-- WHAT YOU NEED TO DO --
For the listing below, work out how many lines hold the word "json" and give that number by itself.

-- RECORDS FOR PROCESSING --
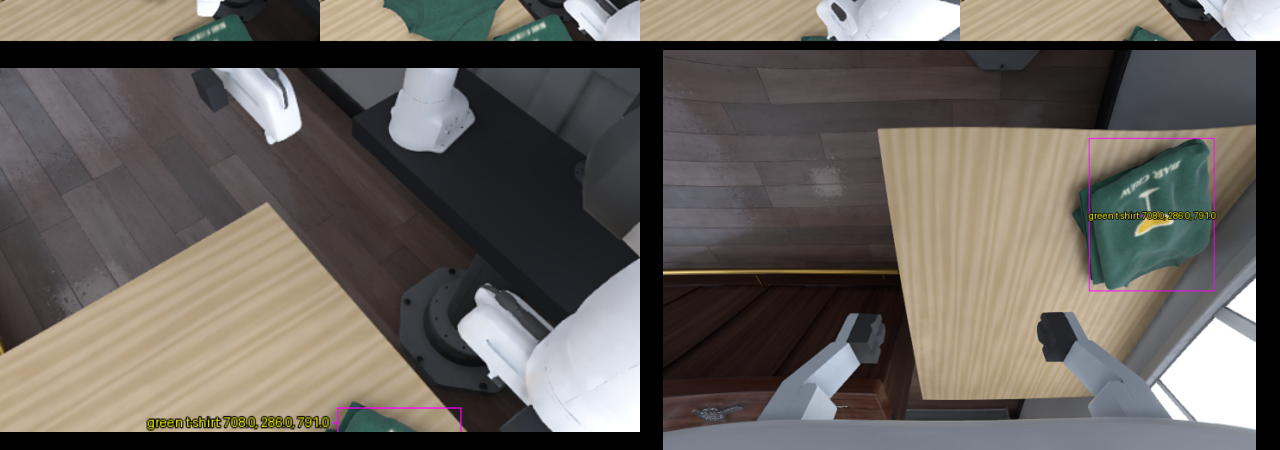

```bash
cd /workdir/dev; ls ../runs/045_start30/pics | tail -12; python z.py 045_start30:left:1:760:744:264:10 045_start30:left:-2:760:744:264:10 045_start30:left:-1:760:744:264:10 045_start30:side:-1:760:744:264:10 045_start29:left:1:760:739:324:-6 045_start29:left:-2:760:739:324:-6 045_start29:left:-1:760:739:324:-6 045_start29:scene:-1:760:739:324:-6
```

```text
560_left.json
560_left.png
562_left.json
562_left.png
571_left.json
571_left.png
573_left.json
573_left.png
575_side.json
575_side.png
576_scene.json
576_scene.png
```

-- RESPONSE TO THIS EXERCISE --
6